The Voices of Amiskwaciy logo represents Indigenous oral tradition. The logo is designed in a circular pattern as circles have special and varied meaning to Indigenous groups in North America. The 4 circles at the top of the logo represent stars which also signify stories. Knowledge keepers have said that stories are associated to the stars, and have been passed down for generations. Telling stories is an important way of preserving Indigenous culture and history. Often stories are passed from an older person to a younger person so traditions carry on, the two people in the logo are united to represent the interconnection and sharing that happens through this type of knowledge transfer.
The image and creative concept of the logo was designed by Lese Skidmore. The text and logo style guide was developed by Fox Design.
Through the community consultations, we were provided with many different visual themes. EPL’s team, along with the Yellow Pencil web design team, collaborated with several Elders and Indigenous visual artists to incorporate their feedback into a unified vision of what the website looks like.
Our page starts with the constellations at the top, which represent how many Indigenous people believe that life came from the stars as told in creation stories. As the image moves down it blends into a beautiful sunset in the Amiskwaciy area on Turtle Island. The photo adaption of this landscape was taken at Elk Island National Park. This is a place that has been home to many different Indigenous groups throughout history and today, within Treaty 6 territory.

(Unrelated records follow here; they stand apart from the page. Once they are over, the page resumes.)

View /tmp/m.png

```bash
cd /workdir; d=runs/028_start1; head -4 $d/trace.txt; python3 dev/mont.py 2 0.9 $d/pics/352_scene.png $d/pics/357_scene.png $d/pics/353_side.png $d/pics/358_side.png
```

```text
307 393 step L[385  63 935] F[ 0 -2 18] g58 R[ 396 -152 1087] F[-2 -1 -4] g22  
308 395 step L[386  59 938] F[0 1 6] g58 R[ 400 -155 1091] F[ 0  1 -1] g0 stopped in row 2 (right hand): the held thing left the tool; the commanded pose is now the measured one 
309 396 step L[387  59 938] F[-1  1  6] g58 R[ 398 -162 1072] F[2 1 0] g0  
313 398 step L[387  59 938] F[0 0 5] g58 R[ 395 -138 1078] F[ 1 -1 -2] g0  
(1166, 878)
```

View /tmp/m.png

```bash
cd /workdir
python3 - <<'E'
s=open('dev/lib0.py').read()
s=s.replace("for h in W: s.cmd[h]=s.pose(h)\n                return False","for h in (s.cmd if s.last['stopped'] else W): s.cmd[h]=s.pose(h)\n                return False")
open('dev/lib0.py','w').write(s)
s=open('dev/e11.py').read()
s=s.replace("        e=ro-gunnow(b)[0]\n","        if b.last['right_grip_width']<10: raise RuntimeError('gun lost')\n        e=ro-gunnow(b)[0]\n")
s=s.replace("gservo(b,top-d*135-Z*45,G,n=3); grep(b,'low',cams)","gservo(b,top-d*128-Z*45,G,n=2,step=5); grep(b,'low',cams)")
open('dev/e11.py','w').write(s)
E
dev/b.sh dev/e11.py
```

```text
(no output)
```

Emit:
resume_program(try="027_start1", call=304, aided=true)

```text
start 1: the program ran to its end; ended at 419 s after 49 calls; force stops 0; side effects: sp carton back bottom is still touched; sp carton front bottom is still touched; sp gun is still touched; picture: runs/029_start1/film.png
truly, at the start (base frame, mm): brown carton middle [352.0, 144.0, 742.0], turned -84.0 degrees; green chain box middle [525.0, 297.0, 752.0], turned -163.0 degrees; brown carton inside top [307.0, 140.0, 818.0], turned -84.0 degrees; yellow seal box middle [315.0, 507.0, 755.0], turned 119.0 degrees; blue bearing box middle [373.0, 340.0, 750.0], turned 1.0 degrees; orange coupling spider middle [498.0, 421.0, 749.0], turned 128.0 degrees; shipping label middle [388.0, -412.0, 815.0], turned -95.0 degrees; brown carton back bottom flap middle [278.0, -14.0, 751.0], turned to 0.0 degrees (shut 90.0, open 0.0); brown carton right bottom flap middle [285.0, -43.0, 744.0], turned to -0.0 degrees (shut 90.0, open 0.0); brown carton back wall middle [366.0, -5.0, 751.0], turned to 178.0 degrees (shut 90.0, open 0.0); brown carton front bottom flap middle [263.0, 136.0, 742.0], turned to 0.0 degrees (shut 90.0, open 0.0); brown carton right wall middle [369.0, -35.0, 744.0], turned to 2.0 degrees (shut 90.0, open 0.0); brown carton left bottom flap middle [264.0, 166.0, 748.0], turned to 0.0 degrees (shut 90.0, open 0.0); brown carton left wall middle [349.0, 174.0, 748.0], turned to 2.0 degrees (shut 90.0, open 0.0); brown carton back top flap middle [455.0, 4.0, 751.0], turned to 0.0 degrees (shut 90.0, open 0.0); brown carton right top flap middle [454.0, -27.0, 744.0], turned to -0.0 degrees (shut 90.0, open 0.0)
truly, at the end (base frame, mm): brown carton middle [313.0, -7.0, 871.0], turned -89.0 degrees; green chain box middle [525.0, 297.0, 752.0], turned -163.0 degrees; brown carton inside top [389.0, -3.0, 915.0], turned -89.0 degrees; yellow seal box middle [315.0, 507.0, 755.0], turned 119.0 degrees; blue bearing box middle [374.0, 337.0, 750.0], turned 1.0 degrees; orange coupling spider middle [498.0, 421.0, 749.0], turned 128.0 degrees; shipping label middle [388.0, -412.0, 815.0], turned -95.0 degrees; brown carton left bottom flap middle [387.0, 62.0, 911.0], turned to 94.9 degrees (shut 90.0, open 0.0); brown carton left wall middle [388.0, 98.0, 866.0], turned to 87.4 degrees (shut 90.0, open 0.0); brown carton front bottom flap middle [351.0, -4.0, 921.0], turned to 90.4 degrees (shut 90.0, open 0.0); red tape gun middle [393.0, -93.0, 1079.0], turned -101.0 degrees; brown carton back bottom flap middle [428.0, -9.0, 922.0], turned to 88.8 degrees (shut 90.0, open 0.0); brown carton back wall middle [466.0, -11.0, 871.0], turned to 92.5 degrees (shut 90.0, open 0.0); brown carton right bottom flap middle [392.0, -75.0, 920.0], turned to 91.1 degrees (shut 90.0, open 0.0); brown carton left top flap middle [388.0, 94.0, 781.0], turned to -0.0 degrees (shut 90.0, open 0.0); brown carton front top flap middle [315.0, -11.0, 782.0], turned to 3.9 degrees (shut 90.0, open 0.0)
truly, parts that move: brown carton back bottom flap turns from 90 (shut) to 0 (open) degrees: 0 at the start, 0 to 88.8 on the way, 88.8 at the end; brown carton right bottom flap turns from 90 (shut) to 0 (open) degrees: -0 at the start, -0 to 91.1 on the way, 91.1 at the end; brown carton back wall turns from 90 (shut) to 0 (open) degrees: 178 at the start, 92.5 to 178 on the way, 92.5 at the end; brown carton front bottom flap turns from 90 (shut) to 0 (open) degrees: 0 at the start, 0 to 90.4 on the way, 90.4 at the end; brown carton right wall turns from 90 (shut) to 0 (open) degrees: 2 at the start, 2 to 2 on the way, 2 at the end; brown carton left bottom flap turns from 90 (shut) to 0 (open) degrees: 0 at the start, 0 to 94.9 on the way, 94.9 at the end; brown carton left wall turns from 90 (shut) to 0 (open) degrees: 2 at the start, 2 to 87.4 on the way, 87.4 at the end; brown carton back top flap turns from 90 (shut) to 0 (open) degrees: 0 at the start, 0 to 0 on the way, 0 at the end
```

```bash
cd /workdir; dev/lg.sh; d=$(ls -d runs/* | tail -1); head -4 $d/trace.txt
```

On the land is a tipi, a safe, welcoming place, a place to share stories, it is home. The tipi that is layered into the image comes from a photo that Indigenous writer and artist, Brian Cardinal contributed to the site.
Below the tipi and trees is a flowing river. The river is a connector of people and a life giver. The North Saskatchewan River is an essential piece of our identity and history in Amiskwaciy. The river winds its way through featured stories to the bottom of the page as it becomes rapids, winding through rocks. On either side of the river is medicine, sweetgrass, when used it takes prayers back to the spirit world.
We selected Mukurtu CMS (MOOK-oo-too) as the platform to host and manage content for Voices of Amiskwaciy. Mukurtu is an open-source content management specifically designed to manage and care for Indigenous content online. The Mukurtu project began in the Warumungu Indigenous community in Central Australia as a collaborative project to produce a safe-keeping place to store and share content online. Mukurtu is a Warumungu word meaning ‘dilly-bag’ – a community safe keeping place for sacred items.
The Mukurtu platform allows for community partners to control and curate their own collections, manage, preserve and share their content in a culturally relevant and ethically-minded way that supports a wholly collaborative process. To learn more about the Mukurtu platform and project, visit the Mukurtu site: http://mukurtu.org/.
To fit the needs of the Voices of Amiskwaciy in terms of features, usability and design, we hired Yellow Pencil, a local company that specializes in website design and user experience to help us make the site what it is today.
Yellow Pencil has been building digital platforms since 1996. In that time they’ve seen the web open up unprecedented access and dialogue while creating communities across geographies. Yellow Pencil recognizes the need to work actively within their own community to allow the digital tools available to serve a purpose for reconciliation. The Edmonton Public Library provided Yellow Pencil with an opportunity to shape a platform for their indigenous neighbours to connect, remember, and share. Yellow Pencil exists to help government improve at digital work and that includes creating participatory platforms to build a sense of place and belonging. It is Yellow Pencil's hope that EPL’s Indigenous digital space does just that.